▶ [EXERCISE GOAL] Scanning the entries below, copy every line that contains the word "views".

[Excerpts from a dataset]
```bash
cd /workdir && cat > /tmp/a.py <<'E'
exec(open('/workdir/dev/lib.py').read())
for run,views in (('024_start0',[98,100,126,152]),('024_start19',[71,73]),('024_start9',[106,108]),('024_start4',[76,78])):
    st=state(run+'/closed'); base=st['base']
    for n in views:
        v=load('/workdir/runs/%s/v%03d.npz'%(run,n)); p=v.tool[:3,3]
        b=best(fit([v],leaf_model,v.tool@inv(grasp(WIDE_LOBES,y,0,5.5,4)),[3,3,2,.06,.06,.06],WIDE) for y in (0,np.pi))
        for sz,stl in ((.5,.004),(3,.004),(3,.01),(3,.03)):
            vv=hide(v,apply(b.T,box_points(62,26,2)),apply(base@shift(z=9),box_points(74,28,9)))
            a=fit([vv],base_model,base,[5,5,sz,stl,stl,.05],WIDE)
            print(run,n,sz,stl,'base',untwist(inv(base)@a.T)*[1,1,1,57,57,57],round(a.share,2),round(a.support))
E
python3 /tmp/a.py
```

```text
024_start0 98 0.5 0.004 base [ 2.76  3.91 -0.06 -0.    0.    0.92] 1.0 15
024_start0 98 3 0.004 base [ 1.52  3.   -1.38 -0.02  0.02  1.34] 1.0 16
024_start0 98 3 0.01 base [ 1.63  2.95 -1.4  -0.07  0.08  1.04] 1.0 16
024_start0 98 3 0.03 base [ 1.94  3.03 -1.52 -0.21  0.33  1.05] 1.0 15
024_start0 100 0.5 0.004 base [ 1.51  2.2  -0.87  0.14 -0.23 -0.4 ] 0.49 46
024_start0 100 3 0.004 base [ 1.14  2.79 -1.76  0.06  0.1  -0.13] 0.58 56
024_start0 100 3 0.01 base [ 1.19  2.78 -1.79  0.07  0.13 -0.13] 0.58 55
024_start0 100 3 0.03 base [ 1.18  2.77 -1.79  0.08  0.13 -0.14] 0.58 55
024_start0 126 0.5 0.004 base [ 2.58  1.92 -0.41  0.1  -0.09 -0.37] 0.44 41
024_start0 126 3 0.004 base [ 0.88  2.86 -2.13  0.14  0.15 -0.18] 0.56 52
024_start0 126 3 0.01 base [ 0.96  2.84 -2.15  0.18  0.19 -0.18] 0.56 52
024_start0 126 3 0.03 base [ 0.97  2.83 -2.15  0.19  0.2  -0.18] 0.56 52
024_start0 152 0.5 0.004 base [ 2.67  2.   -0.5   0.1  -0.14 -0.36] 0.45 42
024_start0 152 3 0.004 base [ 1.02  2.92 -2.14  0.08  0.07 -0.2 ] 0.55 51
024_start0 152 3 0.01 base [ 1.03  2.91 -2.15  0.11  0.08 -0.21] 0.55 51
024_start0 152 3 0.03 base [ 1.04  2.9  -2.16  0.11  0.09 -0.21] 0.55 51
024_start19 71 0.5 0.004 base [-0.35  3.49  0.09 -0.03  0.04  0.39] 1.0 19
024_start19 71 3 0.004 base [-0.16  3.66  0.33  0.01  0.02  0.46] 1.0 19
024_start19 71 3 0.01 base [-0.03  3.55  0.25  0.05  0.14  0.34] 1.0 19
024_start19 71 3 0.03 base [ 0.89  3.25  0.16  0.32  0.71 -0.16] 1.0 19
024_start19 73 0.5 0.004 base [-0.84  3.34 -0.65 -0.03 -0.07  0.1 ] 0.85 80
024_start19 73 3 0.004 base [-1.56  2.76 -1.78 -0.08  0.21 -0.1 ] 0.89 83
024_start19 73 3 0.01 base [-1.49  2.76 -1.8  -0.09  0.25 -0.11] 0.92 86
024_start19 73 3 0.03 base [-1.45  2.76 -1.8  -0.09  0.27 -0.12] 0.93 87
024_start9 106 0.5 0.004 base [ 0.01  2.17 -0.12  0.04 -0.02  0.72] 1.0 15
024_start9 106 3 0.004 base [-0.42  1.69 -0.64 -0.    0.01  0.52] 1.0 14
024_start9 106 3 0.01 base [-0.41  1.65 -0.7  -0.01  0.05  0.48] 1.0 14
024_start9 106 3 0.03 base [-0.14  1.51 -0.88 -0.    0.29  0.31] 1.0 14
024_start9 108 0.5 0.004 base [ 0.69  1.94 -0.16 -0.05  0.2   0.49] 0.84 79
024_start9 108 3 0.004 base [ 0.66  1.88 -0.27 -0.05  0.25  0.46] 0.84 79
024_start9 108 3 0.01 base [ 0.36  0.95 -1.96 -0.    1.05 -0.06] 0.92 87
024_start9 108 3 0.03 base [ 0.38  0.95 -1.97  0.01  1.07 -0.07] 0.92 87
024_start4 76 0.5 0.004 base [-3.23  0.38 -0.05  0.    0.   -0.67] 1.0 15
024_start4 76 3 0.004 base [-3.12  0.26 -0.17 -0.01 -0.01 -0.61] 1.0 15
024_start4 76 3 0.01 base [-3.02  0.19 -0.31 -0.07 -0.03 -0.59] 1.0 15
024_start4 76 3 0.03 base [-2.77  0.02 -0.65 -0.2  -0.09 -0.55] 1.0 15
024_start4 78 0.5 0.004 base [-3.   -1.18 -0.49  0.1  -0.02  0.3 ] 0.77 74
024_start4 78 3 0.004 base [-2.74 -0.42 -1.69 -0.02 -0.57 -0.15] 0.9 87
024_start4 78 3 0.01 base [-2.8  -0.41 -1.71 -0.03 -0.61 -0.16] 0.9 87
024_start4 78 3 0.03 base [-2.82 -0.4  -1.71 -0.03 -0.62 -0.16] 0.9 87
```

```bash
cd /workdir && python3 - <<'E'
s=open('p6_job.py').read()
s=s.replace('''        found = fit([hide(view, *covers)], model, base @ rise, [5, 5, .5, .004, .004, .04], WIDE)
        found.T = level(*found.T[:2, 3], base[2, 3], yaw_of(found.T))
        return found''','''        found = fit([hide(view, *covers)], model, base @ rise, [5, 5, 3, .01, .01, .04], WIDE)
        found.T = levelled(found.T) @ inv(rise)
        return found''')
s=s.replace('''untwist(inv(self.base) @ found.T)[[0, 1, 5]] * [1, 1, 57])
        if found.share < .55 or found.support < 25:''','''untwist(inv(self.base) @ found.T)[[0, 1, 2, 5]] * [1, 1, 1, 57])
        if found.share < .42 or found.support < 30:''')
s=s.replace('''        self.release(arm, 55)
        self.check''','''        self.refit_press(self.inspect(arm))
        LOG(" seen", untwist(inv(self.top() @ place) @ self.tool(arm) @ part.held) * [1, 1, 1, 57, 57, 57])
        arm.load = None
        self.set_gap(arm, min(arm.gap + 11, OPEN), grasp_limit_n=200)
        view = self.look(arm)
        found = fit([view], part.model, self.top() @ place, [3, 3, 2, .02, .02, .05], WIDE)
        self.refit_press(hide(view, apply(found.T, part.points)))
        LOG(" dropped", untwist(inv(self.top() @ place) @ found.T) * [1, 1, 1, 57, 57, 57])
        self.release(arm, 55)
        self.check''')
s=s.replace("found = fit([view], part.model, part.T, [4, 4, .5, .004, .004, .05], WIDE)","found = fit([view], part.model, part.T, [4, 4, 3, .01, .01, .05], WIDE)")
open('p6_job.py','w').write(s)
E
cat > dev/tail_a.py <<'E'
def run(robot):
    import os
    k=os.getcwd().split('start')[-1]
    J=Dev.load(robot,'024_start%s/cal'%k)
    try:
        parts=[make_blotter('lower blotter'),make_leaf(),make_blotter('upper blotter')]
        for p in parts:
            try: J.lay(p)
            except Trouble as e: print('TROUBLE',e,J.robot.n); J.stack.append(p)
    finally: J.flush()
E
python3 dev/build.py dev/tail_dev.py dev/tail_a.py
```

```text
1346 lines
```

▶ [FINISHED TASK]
for run,views in (('024_start0',[98,100,126,152]),('024_start19',[71,73]),('024_start9',[106,108]),('024_start4',[76,78])):
    for n in views:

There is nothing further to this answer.